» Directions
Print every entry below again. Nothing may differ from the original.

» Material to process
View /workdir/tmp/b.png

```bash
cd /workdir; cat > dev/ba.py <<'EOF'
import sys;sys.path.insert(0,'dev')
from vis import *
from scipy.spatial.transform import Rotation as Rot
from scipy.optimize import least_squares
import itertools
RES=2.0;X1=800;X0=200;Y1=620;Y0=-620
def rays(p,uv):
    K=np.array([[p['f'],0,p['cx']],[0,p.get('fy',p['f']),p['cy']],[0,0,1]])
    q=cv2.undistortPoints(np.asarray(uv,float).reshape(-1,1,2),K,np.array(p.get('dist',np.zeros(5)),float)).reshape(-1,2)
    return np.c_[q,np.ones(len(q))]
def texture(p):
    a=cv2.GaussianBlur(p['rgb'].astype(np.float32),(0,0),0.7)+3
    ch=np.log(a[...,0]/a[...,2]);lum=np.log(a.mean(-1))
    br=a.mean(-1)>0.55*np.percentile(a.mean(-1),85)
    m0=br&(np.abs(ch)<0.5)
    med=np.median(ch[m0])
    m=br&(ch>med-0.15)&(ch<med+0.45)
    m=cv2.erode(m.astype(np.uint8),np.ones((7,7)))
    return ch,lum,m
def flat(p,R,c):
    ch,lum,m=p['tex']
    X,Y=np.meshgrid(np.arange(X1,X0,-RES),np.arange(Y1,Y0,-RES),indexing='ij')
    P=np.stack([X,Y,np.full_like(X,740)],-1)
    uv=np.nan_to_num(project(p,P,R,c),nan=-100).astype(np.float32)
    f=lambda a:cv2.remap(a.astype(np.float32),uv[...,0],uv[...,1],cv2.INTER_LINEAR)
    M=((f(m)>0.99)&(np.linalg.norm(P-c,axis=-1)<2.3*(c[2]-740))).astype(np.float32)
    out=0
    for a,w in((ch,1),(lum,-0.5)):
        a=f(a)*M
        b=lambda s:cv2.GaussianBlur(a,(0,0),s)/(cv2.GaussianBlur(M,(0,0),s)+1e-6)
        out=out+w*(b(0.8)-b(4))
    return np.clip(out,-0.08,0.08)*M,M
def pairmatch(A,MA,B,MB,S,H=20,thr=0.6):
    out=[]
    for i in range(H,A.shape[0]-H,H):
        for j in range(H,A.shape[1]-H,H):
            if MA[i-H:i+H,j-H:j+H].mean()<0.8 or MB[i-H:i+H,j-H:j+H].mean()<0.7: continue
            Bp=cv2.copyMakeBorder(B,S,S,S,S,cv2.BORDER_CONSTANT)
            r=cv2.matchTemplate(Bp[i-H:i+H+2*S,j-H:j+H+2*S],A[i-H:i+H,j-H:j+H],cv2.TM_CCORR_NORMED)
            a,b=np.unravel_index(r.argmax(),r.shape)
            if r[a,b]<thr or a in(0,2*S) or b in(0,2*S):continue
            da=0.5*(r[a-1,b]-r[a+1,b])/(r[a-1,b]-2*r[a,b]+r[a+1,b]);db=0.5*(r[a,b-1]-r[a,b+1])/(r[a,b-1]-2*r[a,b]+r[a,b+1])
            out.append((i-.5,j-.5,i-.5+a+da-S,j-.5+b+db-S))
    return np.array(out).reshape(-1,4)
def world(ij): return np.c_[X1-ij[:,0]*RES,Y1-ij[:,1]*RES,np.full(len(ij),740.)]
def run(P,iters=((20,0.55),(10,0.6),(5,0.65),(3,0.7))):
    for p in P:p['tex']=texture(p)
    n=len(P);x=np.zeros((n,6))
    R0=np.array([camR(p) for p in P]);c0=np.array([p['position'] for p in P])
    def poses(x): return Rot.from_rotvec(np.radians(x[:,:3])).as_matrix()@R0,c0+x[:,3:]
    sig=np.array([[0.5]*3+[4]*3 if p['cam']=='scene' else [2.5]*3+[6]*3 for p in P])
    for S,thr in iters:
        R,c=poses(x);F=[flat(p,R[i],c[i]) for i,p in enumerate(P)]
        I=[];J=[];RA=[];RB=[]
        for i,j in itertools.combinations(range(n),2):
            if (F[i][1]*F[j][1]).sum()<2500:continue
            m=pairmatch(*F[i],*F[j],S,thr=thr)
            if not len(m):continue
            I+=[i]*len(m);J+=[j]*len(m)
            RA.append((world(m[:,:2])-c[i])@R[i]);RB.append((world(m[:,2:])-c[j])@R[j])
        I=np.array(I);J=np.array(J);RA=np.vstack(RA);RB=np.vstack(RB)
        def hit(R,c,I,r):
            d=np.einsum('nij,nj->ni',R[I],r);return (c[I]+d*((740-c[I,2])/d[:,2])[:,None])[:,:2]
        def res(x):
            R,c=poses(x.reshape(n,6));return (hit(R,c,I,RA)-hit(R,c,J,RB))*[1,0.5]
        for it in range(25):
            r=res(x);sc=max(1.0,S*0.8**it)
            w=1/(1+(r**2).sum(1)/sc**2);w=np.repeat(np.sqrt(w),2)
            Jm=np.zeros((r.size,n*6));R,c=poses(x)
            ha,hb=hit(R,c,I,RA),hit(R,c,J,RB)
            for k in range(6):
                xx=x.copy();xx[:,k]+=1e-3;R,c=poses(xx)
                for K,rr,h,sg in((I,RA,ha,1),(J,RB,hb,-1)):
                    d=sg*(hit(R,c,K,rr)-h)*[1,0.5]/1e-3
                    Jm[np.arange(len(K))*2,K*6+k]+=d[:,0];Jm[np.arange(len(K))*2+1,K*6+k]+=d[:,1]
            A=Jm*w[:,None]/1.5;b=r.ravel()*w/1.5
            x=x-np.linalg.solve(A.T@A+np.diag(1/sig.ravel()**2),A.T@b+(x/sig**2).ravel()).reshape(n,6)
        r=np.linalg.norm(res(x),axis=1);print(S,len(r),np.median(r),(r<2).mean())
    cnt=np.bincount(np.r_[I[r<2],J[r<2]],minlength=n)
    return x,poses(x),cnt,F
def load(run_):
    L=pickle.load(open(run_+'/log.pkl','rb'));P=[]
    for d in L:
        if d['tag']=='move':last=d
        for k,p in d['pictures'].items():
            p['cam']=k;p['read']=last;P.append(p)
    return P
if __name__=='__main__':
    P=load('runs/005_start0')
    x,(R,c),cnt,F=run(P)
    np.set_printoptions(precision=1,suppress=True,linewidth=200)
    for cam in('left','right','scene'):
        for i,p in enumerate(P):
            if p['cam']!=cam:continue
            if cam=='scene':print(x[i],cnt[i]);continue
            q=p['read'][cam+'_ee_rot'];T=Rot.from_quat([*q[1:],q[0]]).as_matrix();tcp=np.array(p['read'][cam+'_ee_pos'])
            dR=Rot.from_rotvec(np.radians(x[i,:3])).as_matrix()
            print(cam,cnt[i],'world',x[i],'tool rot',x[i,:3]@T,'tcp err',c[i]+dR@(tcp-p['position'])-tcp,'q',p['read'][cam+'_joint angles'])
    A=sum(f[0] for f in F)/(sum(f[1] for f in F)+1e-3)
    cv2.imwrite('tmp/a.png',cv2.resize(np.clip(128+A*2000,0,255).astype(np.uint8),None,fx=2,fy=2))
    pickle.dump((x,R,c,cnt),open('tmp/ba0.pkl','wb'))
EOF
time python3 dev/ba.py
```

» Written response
View /workdir/tmp/b.png

```bash
cd /workdir; cat > dev/ba.py <<'EOF'
import sys;sys.path.insert(0,'dev')
from vis import *
from scipy.spatial.transform import Rotation as Rot
from scipy.optimize import least_squares
import itertools
RES=2.0;X1=800;X0=200;Y1=620;Y0=-620
def rays(p,uv):
    K=np.array([[p['f'],0,p['cx']],[0,p.get('fy',p['f']),p['cy']],[0,0,1]])
    q=cv2.undistortPoints(np.asarray(uv,float).reshape(-1,1,2),K,np.array(p.get('dist',np.zeros(5)),float)).reshape(-1,2)
    return np.c_[q,np.ones(len(q))]
def texture(p):
    a=cv2.GaussianBlur(p['rgb'].astype(np.float32),(0,0),0.7)+3
    ch=np.log(a[...,0]/a[...,2]);lum=np.log(a.mean(-1))
    br=a.mean(-1)>0.55*np.percentile(a.mean(-1),85)
    m0=br&(np.abs(ch)<0.5)
    med=np.median(ch[m0])
    m=br&(ch>med-0.15)&(ch<med+0.45)
    m=cv2.erode(m.astype(np.uint8),np.ones((7,7)))
    return ch,lum,m
def flat(p,R,c):
    ch,lum,m=p['tex']
    X,Y=np.meshgrid(np.arange(X1,X0,-RES),np.arange(Y1,Y0,-RES),indexing='ij')
    P=np.stack([X,Y,np.full_like(X,740)],-1)
    uv=np.nan_to_num(project(p,P,R,c),nan=-100).astype(np.float32)
    f=lambda a:cv2.remap(a.astype(np.float32),uv[...,0],uv[...,1],cv2.INTER_LINEAR)
    M=((f(m)>0.99)&(np.linalg.norm(P-c,axis=-1)<2.3*(c[2]-740))).astype(np.float32)
    out=0
    for a,w in((ch,1),(lum,-0.5)):
        a=f(a)*M
        b=lambda s:cv2.GaussianBlur(a,(0,0),s)/(cv2.GaussianBlur(M,(0,0),s)+1e-6)
        out=out+w*(b(0.8)-b(4))
    return np.clip(out,-0.08,0.08)*M,M
def pairmatch(A,MA,B,MB,S,H=20,thr=0.6):
    out=[]
    for i in range(H,A.shape[0]-H,H):
        for j in range(H,A.shape[1]-H,H):
            if MA[i-H:i+H,j-H:j+H].mean()<0.8 or MB[i-H:i+H,j-H:j+H].mean()<0.7: continue
            Bp=cv2.copyMakeBorder(B,S,S,S,S,cv2.BORDER_CONSTANT)
            r=cv2.matchTemplate(Bp[i-H:i+H+2*S,j-H:j+H+2*S],A[i-H:i+H,j-H:j+H],cv2.TM_CCORR_NORMED)
            a,b=np.unravel_index(r.argmax(),r.shape)
            if r[a,b]<thr or a in(0,2*S) or b in(0,2*S):continue
            da=0.5*(r[a-1,b]-r[a+1,b])/(r[a-1,b]-2*r[a,b]+r[a+1,b]);db=0.5*(r[a,b-1]-r[a,b+1])/(r[a,b-1]-2*r[a,b]+r[a,b+1])
            out.append((i-.5,j-.5,i-.5+a+da-S,j-.5+b+db-S))
    return np.array(out).reshape(-1,4)
def world(ij): return np.c_[X1-ij[:,0]*RES,Y1-ij[:,1]*RES,np.full(len(ij),740.)]
def run(P,iters=((20,0.55),(10,0.6),(5,0.65),(3,0.7))):
    for p in P:p['tex']=texture(p)
    n=len(P);x=np.zeros((n,6))
    R0=np.array([camR(p) for p in P]);c0=np.array([p['position'] for p in P])
    def poses(x): return Rot.from_rotvec(np.radians(x[:,:3])).as_matrix()@R0,c0+x[:,3:]
    sig=np.array([[0.5]*3+[4]*3 if p['cam']=='scene' else [2.5]*3+[6]*3 for p in P])
    for S,thr in iters:
        R,c=poses(x);F=[flat(p,R[i],c[i]) for i,p in enumerate(P)]
        I=[];J=[];RA=[];RB=[]
        for i,j in itertools.combinations(range(n),2):
            if (F[i][1]*F[j][1]).sum()<2500:continue
            m=pairmatch(*F[i],*F[j],S,thr=thr)
            if not len(m):continue
            I+=[i]*len(m);J+=[j]*len(m)
            RA.append((world(m[:,:2])-c[i])@R[i]);RB.append((world(m[:,2:])-c[j])@R[j])
        I=np.array(I);J=np.array(J);RA=np.vstack(RA);RB=np.vstack(RB)
        def hit(R,c,I,r):
            d=np.einsum('nij,nj->ni',R[I],r);return (c[I]+d*((740-c[I,2])/d[:,2])[:,None])[:,:2]
        def res(x):
            R,c=poses(x.reshape(n,6));return (hit(R,c,I,RA)-hit(R,c,J,RB))*[1,0.5]
        for it in range(25):
            r=res(x);sc=max(1.0,S*0.8**it)
            w=1/(1+(r**2).sum(1)/sc**2);w=np.repeat(np.sqrt(w),2)
            Jm=np.zeros((r.size,n*6));R,c=poses(x)
            ha,hb=hit(R,c,I,RA),hit(R,c,J,RB)
            for k in range(6):
                xx=x.copy();xx[:,k]+=1e-3;R,c=poses(xx)
                for K,rr,h,sg in((I,RA,ha,1),(J,RB,hb,-1)):
                    d=sg*(hit(R,c,K,rr)-h)*[1,0.5]/1e-3
                    Jm[np.arange(len(K))*2,K*6+k]+=d[:,0];Jm[np.arange(len(K))*2+1,K*6+k]+=d[:,1]
            A=Jm*w[:,None]/1.5;b=r.ravel()*w/1.5
            x=x-np.linalg.solve(A.T@A+np.diag(1/sig.ravel()**2),A.T@b+(x/sig**2).ravel()).reshape(n,6)
        r=np.linalg.norm(res(x),axis=1);print(S,len(r),np.median(r),(r<2).mean())
    cnt=np.bincount(np.r_[I[r<2],J[r<2]],minlength=n)
    return x,poses(x),cnt,F
def load(run_):
    L=pickle.load(open(run_+'/log.pkl','rb'));P=[]
    for d in L:
        if d['tag']=='move':last=d
        for k,p in d['pictures'].items():
            p['cam']=k;p['read']=last;P.append(p)
    return P
if __name__=='__main__':
    P=load('runs/005_start0')
    x,(R,c),cnt,F=run(P)
    np.set_printoptions(precision=1,suppress=True,linewidth=200)
    for cam in('left','right','scene'):
        for i,p in enumerate(P):
            if p['cam']!=cam:continue
            if cam=='scene':print(x[i],cnt[i]);continue
            q=p['read'][cam+'_ee_rot'];T=Rot.from_quat([*q[1:],q[0]]).as_matrix();tcp=np.array(p['read'][cam+'_ee_pos'])
            dR=Rot.from_rotvec(np.radians(x[i,:3])).as_matrix()
            print(cam,cnt[i],'world',x[i],'tool rot',x[i,:3]@T,'tcp err',c[i]+dR@(tcp-p['position'])-tcp,'q',p['read'][cam+'_joint angles'])
    A=sum(f[0] for f in F)/(sum(f[1] for f in F)+1e-3)
    cv2.imwrite('tmp/a.png',cv2.resize(np.clip(128+A*2000,0,255).astype(np.uint8),None,fx=2,fy=2))
    pickle.dump((x,R,c,cnt),open('tmp/ba0.pkl','wb'))
EOF
time python3 dev/ba.py
```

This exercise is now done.